~ napisał(a): skorn to nie wola Polaków ,to władz miasta aby się przypodobać.Nie wiem tylko poco ,komu.Dlaczego nie było księży z innych kościołów .Tak się Oni doceniają.
nie bylo ksiezy, bo kosciol katolicki zna historie zwiazana z sauerem dosc dobrze i nie chce nauczycielom psuc zabawy manipulacyjnej. nasz kosciol zawsze stal po stronie ludu, z malymi potknieciami zwiazanymi z wykletymi po wojnie.
Dopisane 28.09.2014r. o godz. 12:50:
krytyka artykulu.
"Jego śmierć wzywa do pojednania"
wg. ks. marka dziewieckiego / http://www.katolik.pl/pojednac-sie-z-miloscia,23425,416,cz.html
smierc ks. sauera moze pojednac tylko tych, ktorzy sie do niej przyczynili, pozostalym przypisuje automatycznie wine, ktorej nie ponosza.

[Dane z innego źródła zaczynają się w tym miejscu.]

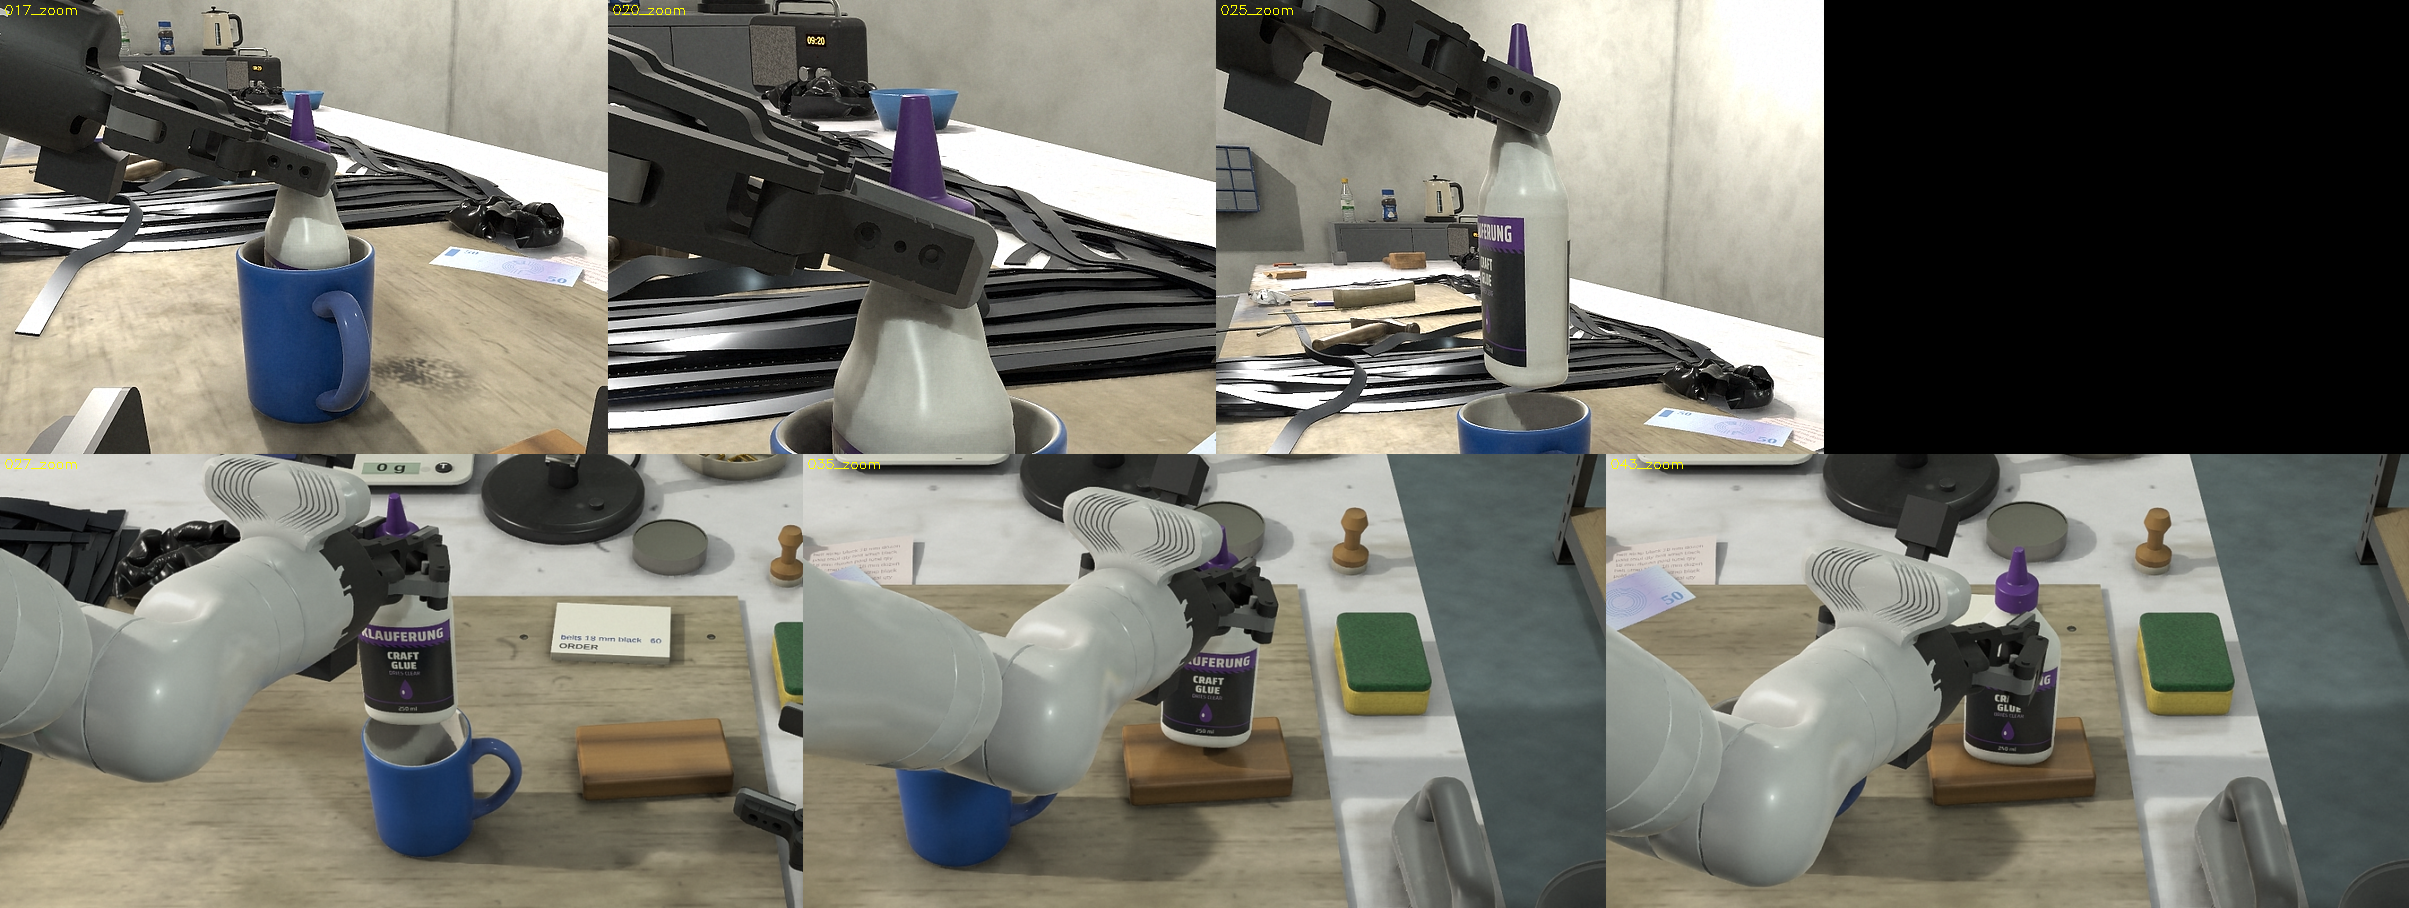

"Dojrzała wiara prowadzi do pojednania z drugim człowiekiem. Ten, kto uświadomił sobie własną słabość, kto doświadczył miłosiernej miłości Boga i przebaczył sobie błędy z przeszłości, jest uzdolniony do tego, by w nowy sposób popatrzeć na innych ludzi. Zyskuje świadomość, że inni – podobnie jak on – są słabi i grzeszni, że często sami nie wiedzą, co czynią i że oni także potrzebują przebaczenia. Kto nie potrafi z serca przebaczyć bliźniemu, ten nie uwierzył do końca w to, że Bóg mu przebaczył i nie pojednał się jeszcze z samym sobą. Pojednanie z drugim człowiekiem oznacza przebaczenie mu krzywd, które nam wyrządził. Takie zamknięcie przeszłości stwarza winowajcy szansę na nową teraźniejszość i przyszłość. Jeśli błądzący uznał swoją winę i zmienił postępowanie wobec mnie, to pojednanie z nim oznacza również obdarowanie go na nowo zaufaniem. Także i w tym przypadku trzeba wystrzegać się wszelkich skrajności. Jedną z nich jest odmowa wybaczenia i pragnienie zemsty za zło doznane w przeszłości, a drugą – jest naiwność, czyli komunikowanie przebaczenia komuś, kto o nie wcale nie prosi, kto nie uznał swoich błędów i nadal usiłuje mnie krzywdzić. Pojednanie z bliźnim jest tym bardziej potrzebne wtedy, gdy to ja okazałem się krzywdzicielem. W takiej sytuacji moim obowiązkiem jest uczynić pierwszy krok, który jednak nie może polegać na tym, bym od razu prosił o przebaczenie, lecz bym najpierw poszedł do tego, kogo skrzywdziłem, przyznał się do popełnionych błędów i wynagrodził wyrządzoną krzywdę, a także przeprosił za zadany ból. Dopiero wtedy otrzymuję prawo, by prosić o przebaczenie. Jeśli spełniam wszystkie powyższe warunki, a drugi człowiek mimo to nie chce mi przebaczyć, to nie powinienem reagować złością czy agresją, lecz modlić się o uzdrowienie naszej relacji. Modlitwa o gotowość przebaczenia i o wyciszenie bolesnych wspomnień jest pierwszym krokiem do pojednania."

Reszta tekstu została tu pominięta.